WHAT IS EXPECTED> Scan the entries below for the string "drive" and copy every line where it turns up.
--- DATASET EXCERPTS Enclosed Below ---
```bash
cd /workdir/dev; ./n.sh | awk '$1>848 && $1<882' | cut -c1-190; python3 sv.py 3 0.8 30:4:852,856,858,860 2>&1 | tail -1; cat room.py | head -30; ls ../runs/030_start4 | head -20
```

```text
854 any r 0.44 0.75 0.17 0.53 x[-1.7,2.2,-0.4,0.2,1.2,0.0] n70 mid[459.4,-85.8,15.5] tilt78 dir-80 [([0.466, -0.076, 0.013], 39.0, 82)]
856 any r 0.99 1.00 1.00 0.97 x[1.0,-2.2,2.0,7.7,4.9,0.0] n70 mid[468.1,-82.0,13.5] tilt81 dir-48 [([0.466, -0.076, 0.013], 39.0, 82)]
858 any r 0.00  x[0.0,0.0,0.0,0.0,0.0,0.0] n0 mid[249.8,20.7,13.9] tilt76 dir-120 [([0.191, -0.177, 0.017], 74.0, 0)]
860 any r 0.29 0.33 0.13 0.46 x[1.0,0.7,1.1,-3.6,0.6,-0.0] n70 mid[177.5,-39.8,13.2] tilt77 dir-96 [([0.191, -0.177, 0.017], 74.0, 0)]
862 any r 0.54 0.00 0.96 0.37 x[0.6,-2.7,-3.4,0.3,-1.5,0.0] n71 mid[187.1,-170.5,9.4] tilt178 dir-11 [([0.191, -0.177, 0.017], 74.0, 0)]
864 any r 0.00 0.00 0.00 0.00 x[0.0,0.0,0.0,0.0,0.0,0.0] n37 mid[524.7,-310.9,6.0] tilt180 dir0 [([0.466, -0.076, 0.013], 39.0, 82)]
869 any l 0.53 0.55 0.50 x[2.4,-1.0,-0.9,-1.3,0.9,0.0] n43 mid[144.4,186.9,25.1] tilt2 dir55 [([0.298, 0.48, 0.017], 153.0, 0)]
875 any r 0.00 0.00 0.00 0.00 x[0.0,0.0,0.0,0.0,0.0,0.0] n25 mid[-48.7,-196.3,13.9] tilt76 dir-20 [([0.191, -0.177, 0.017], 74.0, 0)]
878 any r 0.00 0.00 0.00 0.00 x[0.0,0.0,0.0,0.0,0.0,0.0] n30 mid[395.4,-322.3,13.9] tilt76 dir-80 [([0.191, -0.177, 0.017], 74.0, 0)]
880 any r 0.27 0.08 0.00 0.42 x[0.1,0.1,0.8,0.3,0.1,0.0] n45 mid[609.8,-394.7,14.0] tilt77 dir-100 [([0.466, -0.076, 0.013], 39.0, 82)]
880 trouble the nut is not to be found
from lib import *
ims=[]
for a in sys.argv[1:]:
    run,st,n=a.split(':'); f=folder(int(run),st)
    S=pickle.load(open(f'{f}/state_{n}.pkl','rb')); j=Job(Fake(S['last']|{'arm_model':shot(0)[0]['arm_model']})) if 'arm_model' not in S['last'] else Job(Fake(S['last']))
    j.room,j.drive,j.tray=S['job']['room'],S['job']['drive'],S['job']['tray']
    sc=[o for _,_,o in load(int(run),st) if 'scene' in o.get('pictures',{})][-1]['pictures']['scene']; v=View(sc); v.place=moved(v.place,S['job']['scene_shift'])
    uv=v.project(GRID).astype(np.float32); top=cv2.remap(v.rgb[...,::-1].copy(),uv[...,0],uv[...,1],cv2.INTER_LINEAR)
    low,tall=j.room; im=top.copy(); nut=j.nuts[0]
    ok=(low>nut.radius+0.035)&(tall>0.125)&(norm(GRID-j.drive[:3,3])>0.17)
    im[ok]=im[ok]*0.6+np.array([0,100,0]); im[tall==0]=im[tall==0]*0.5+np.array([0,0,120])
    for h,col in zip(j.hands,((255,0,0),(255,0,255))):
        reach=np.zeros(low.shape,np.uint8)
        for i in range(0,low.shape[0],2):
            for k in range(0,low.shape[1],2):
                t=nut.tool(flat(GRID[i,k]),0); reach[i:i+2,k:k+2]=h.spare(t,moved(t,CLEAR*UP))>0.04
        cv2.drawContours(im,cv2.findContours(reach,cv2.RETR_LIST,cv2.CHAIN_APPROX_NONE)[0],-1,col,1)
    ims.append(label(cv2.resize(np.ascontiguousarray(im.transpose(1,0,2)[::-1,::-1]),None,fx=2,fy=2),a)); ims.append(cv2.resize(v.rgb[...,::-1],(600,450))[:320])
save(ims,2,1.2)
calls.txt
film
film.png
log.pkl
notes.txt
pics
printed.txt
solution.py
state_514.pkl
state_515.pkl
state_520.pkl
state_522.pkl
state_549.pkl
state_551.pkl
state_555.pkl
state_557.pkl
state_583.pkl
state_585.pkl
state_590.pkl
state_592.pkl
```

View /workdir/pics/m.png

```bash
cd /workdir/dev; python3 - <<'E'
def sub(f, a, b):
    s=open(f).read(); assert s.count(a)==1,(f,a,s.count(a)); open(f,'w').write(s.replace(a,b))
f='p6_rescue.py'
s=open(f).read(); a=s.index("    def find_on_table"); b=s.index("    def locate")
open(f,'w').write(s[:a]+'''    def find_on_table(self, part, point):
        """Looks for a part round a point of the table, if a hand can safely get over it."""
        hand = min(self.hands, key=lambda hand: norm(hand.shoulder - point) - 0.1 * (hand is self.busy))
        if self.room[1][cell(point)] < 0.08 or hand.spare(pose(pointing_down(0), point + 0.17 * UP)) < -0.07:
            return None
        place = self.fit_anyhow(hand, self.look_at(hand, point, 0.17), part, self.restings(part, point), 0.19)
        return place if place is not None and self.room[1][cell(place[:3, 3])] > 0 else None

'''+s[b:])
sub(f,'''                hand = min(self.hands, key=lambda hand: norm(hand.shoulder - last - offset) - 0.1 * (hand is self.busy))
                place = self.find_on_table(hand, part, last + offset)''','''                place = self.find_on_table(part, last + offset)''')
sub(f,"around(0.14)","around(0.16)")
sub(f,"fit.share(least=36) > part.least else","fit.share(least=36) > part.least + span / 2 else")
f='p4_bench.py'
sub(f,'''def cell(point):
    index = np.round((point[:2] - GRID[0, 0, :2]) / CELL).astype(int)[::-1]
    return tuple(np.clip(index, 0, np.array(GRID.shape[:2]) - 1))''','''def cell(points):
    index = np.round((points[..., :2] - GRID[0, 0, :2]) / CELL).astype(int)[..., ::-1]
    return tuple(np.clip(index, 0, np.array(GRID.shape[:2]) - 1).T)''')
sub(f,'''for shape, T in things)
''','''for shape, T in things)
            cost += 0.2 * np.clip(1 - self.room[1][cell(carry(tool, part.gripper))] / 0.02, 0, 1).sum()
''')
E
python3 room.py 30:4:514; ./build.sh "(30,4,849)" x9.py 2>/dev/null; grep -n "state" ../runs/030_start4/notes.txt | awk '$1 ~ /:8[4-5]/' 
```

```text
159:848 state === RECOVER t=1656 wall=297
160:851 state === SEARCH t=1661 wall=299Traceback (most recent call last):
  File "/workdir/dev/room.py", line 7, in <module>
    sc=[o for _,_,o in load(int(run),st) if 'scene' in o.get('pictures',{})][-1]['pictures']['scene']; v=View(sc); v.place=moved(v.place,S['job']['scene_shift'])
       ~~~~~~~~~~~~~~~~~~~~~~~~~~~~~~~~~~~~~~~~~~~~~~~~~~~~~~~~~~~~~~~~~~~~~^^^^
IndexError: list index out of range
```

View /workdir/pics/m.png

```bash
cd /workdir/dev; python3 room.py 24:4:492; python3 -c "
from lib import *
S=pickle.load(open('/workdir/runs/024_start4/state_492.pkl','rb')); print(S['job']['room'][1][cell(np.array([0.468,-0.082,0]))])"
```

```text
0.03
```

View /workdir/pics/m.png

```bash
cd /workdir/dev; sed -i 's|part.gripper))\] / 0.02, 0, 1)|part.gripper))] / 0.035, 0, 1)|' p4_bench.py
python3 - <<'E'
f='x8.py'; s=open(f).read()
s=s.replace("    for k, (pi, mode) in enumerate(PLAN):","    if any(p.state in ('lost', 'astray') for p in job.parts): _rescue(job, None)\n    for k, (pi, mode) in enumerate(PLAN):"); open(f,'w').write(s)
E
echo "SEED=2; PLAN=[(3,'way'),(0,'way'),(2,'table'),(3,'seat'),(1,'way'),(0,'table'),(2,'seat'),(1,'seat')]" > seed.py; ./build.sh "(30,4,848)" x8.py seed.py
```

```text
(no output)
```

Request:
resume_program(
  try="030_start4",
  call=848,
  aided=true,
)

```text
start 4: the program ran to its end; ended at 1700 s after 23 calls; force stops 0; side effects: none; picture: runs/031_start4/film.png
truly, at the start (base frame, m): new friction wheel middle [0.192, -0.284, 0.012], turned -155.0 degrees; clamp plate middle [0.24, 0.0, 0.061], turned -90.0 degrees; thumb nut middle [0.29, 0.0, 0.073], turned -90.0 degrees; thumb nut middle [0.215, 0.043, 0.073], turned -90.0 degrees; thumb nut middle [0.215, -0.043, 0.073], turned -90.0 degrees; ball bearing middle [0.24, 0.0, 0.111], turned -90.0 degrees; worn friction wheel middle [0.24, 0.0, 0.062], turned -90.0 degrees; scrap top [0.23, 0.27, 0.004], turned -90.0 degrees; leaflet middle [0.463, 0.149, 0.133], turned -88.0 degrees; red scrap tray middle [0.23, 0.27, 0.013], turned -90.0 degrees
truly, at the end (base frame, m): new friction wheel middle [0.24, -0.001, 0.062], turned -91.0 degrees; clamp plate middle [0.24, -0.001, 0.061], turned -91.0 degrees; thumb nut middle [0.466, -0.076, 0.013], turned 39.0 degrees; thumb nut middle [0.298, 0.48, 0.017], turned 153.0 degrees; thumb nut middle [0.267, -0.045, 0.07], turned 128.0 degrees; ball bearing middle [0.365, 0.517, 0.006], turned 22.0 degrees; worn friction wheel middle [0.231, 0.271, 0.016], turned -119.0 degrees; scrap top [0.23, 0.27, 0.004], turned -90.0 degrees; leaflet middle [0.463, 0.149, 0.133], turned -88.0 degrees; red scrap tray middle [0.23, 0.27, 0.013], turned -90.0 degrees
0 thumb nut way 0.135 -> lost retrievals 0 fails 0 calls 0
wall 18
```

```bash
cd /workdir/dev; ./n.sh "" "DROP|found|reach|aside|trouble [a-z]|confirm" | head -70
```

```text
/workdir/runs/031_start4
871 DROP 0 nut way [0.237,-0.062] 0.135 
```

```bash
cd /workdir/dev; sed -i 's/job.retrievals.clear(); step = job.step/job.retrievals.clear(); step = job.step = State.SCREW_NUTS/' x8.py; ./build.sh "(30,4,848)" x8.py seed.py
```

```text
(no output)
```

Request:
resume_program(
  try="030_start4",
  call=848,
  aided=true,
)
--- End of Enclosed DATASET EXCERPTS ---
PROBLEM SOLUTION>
    j.room,j.drive,j.tray=S['job']['room'],S['job']['drive'],S['job']['tray']
    ok=(low>nut.radius+0.035)&(tall>0.125)&(norm(GRID-j.drive[:3,3])>0.17)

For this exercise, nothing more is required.